Les cliniciens et les scientifiques qui connaissent depuis longtemps les tempêtes de cytokines savent aussi que de nombreux facteurs peuvent être impliqués dans leur déclenchement, et que seuls quelques traitements peuvent les ralentir. Maintenant, une équipe de Cincinnati Children's rapporte un succès précoce dans la maîtrise de certaines tempêtes de cytokines en perturbant les signaux émanant des cellules T activées dans notre système immunitaire. 

Des résultats détaillés ont été publiés le 21 janvier 2022 dans Science Immunology. L'étude a trois auteurs principaux : Margaret McDaniel, Aakanksha Jain et Amanpreet Singh Chawla, PhD, tous anciennement avec Cincinnati Children's.

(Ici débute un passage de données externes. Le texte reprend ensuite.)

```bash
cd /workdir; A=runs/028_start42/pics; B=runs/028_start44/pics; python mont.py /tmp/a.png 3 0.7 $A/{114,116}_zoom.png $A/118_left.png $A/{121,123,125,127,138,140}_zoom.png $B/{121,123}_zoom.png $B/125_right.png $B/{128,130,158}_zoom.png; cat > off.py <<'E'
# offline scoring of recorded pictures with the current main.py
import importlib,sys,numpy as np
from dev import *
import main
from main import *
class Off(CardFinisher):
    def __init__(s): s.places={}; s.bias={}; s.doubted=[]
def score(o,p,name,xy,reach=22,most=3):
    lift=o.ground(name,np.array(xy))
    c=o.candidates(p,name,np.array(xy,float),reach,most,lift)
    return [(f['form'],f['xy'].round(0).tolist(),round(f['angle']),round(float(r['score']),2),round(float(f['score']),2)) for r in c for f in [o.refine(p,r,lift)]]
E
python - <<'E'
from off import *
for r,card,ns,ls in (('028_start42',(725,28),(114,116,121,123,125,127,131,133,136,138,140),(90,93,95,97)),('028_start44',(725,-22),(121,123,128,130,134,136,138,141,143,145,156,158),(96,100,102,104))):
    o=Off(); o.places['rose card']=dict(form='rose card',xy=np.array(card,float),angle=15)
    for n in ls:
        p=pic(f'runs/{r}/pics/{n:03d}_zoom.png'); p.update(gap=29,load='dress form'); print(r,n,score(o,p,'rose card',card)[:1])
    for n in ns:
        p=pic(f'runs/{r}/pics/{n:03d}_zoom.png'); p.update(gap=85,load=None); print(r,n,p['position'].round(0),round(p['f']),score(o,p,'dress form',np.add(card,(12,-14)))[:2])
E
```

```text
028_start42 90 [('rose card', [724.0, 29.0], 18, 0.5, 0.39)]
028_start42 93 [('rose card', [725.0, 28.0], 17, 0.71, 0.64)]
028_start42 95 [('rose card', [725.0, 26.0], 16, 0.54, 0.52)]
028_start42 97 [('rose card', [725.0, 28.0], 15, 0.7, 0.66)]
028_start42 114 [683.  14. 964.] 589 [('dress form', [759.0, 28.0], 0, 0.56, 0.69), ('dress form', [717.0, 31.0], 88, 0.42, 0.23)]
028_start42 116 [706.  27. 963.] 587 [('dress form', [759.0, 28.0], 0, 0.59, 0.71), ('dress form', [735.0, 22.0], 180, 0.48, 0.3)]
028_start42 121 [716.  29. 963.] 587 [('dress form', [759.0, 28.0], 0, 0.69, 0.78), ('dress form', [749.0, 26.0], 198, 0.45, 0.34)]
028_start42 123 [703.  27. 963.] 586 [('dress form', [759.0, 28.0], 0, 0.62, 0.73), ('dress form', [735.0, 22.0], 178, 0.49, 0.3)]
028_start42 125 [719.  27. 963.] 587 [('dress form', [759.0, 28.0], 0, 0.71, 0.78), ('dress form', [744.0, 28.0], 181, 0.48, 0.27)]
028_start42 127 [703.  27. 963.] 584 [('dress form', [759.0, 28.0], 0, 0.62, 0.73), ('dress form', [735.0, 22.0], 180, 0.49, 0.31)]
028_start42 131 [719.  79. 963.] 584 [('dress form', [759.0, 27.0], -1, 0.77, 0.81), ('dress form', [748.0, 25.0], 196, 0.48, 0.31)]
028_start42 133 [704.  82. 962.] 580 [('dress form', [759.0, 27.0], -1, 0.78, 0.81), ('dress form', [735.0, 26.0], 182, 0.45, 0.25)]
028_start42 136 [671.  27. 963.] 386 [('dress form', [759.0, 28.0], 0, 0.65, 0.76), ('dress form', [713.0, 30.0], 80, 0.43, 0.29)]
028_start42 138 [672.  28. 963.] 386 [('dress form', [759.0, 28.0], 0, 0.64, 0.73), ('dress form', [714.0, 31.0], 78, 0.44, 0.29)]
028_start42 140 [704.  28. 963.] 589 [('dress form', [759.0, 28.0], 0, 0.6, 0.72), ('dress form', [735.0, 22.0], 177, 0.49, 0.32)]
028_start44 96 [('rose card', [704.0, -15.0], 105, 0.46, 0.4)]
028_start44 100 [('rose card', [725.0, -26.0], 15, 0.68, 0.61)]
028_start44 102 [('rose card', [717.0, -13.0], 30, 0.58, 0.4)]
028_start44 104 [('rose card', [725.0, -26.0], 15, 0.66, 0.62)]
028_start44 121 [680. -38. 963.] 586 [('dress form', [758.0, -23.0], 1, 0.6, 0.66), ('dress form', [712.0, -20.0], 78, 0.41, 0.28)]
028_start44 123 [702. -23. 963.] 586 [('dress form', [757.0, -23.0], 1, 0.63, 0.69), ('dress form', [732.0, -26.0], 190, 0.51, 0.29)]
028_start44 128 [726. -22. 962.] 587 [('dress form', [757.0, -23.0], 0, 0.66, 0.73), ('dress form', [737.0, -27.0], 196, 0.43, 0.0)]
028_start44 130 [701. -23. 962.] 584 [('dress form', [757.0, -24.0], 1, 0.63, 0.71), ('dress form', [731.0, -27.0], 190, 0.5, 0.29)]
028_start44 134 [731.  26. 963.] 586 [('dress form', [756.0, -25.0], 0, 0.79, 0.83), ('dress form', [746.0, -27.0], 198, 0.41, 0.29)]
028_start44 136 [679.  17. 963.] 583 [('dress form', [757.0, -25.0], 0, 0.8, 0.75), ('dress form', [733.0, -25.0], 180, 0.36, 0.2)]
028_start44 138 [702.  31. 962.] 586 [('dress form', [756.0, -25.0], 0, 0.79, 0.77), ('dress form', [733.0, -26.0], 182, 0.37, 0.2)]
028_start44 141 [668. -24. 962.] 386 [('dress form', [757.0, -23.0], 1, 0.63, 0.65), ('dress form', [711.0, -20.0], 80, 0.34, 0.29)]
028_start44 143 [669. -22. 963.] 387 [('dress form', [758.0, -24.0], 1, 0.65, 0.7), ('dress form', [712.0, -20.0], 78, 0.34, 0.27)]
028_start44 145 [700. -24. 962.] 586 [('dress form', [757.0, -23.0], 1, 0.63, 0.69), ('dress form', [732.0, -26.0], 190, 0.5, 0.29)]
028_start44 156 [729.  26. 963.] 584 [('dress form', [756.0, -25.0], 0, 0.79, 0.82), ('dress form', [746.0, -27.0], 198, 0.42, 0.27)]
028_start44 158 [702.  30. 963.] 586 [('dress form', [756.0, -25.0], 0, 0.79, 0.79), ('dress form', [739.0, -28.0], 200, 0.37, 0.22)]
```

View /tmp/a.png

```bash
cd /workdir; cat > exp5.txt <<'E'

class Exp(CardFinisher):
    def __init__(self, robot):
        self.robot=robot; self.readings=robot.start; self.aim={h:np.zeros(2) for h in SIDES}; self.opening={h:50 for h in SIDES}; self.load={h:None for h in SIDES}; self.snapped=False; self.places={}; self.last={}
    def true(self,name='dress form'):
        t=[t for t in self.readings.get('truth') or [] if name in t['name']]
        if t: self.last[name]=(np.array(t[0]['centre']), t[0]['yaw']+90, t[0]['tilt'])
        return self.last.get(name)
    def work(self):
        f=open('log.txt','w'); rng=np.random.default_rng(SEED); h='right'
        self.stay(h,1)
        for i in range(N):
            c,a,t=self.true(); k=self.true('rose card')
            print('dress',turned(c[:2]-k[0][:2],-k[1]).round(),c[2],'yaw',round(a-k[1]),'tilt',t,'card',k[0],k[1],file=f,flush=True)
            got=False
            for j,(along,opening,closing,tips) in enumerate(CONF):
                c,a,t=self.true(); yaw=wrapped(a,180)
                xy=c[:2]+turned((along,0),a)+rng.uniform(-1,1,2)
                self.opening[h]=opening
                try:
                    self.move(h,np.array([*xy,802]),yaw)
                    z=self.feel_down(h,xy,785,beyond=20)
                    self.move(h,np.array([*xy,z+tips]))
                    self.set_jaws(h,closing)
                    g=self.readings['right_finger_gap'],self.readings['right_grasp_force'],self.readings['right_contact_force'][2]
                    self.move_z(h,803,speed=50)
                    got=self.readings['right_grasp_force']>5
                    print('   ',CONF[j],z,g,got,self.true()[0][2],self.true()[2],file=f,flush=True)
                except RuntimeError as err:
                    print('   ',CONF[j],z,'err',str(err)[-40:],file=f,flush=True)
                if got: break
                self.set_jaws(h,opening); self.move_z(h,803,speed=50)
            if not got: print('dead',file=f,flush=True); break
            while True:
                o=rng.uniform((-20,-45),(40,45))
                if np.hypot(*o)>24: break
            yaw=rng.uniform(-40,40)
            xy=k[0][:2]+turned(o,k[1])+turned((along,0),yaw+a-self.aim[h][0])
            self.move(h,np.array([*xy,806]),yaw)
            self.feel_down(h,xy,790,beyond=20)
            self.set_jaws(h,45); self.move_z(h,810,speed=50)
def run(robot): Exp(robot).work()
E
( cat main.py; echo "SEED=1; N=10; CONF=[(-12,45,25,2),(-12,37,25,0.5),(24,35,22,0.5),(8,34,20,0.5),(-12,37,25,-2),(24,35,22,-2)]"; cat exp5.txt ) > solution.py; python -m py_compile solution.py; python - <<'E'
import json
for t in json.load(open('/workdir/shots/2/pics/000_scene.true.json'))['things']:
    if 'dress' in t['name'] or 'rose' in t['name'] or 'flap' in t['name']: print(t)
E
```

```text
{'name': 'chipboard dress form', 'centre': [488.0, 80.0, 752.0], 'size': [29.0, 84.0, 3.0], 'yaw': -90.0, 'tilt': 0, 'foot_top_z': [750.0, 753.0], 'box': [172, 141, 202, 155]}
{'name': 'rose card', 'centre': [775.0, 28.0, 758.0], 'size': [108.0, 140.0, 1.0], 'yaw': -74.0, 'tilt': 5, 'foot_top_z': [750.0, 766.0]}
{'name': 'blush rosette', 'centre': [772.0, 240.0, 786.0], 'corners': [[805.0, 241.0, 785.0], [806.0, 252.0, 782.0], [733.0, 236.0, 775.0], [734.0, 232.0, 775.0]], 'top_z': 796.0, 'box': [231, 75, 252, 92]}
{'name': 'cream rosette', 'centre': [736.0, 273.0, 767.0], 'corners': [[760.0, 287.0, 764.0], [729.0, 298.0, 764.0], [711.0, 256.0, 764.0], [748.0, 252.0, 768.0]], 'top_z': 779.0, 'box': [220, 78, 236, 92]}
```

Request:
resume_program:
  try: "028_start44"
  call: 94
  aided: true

L'auteur principal correspondant était Chandrashekhar Pasare, DVM, PhD, professeur, division d'immunobiologie et codirecteur du centre pour l'inflammation et la tolérance à Cincinnati Children's.

"Cette découverte est importante car nous avons montré, chez la souris, que les voies inflammatoires systémiques impliquées dans ce type de tempête de cytokines induites par les lymphocytes T peuvent être atténuées", déclare Pasare. "Des travaux supplémentaires seront nécessaires pour confirmer que l'approche que nous avons utilisée chez la souris peut également être sûre et efficace pour l'homme. Mais maintenant, nous avons un objectif clair à poursuivre.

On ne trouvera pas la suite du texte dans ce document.